2. 投資家は望むときに退出(売却・解約)できるのか?
流動性の問題は構造的なものであり、スタイルの好みではない。ETFは取引所で日中取引されるため、投資家は市場が開いている限りいつでも売買できる。
インターバルファンドは根本的に異なる。インターバルファンドの投資家は望むときに退出できない。償還は予定された期間にのみ許可され、通常は四半期に1回である。また、ファンドは四半期ごとの総償還額を純資産の一定割合(最も一般的には5%)に制限することが認められている。この上限は厳しい構造的制約である。特定の四半期に償還請求がこの上限を超えた場合、投資家は請求額の按分比率分しか受け取れない。未充足分は自動的に繰り越されず、投資家は次の四半期の期間に再度申請しなければならず、そこでも同じ上限が適用される。

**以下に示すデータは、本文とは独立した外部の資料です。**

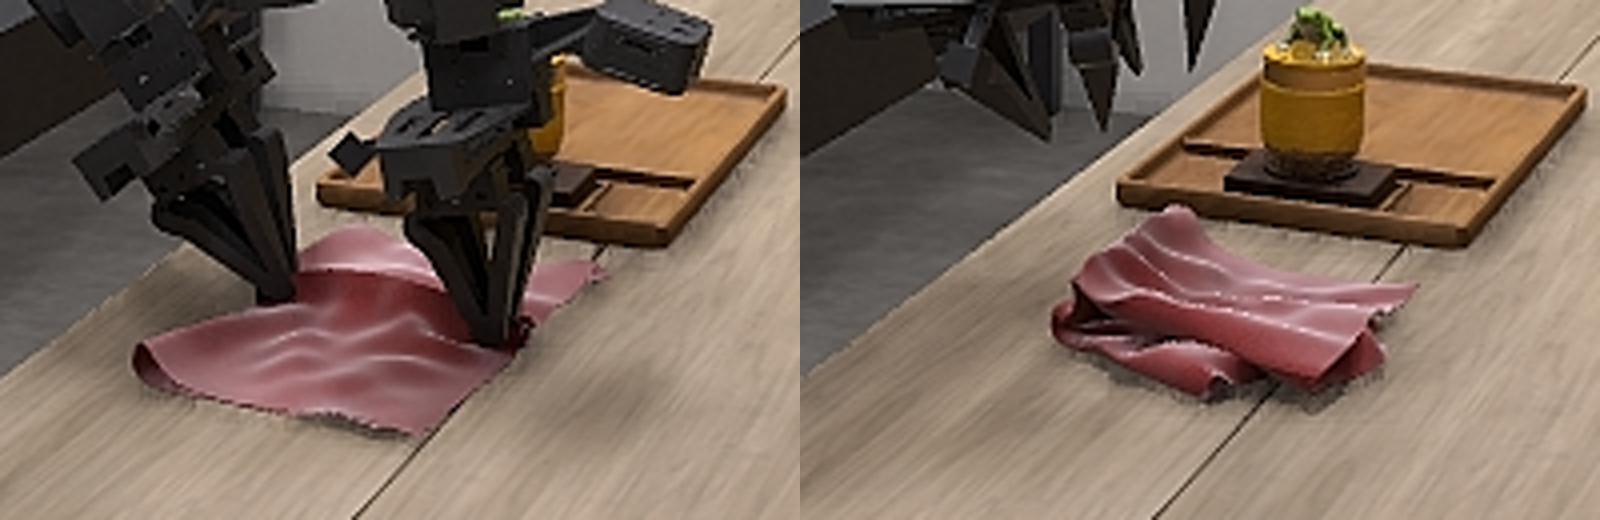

市場がストレス下にあるとき、つまり投資家が最も資金を引き出したいときに、この上限が最も拘束力を持つ可能性が高い。実務上の意味として、インターバルファンドに相当のポジションを持つ投資家は、すでに決断した退出を完了するのに複数の四半期、場合によっては1年以上を要する可能性がある。
クローズドエンド型ファンドは取引所で取引されるが、その価格はポートフォリオの価値ではなく、株式の需給によって決まる。これはまったく異なる流動性プロファイルであり、次の質問で取り上げる独自のリスクを伴う。
具体例:ある四半期にインターバルファンドの資産の20%に相当する償還請求があり、上限が5%の場合、償還を請求した投資家の4人に1人だけが全額を受け取れる。つまり、請求額の按分比率分しか受け取れない。残りの3人は最低でも次の四半期まで待たなければならず、その後の期間も超過申請が続けば、さらに数四半期待つ可能性がある。取引所で取引される逃げ道はない。
3. 投資家は原資産の価値に対してプレミアムを支払っているか?
人気の高い未公開企業に集中投資するクローズドエンド型ファンドは、純資産価値(NAV)に対して大幅なプレミアムで取引される可能性がある。つまり、ファンド株式の市場価格が、ファンドが保有する原資産の価値を上回るということだ。
計算は機械的である。30%のプレミアムで購入する投資家は、1ドルの原資産に対して1.30ドルを支払っていることになる。極端なケースでは、著名な未公開企業に集中投資する単一資産のクローズドエンド型商品が、NAVの約10倍のプレミアムで取引され、一時的なピークでは20倍に達したこともある。
このような規模のプレミアムは持続しない。熱狂を引き起こした材料が薄れると、プレミアムは急激に縮小することが多く、プレミアムを支払った投資家は、原資産のポートフォリオが横ばいまたは上昇していても、損失を全額負担することになる。
Destiny Tech100(DXYZ)に関する最近の株主向け報告では、過去1年間にわたりNAVに対する大幅なプレミアムが継続していることが示されている。Fundrise Innovation Fund(VCX)も、NAVに対する相当のプレミアムで取引される期間があった。ETFは設定・償還メカニズムによってこの問題を回避しており、取引日を通じて市場価格がNAVに近い水準に保たれる。
日常的な言葉に置き換えると、NAVの10倍で取引されるクローズドエンド型ファンドは、レジで1ドルの商品に10ドルを支払うのと経済的に同じことだ。20倍なら、同じ1ドルの商品に20ドルを支払うことになる。スーパーの棚でこれを承知で行う消費者はいない。しかし、集中投資型のクローズドエンド型商品では、投機的なピーク時にまさにこの計算が行われてきた。そしてプレミアムが縮小すると、それを支払った投資家が損失を抱えることになる。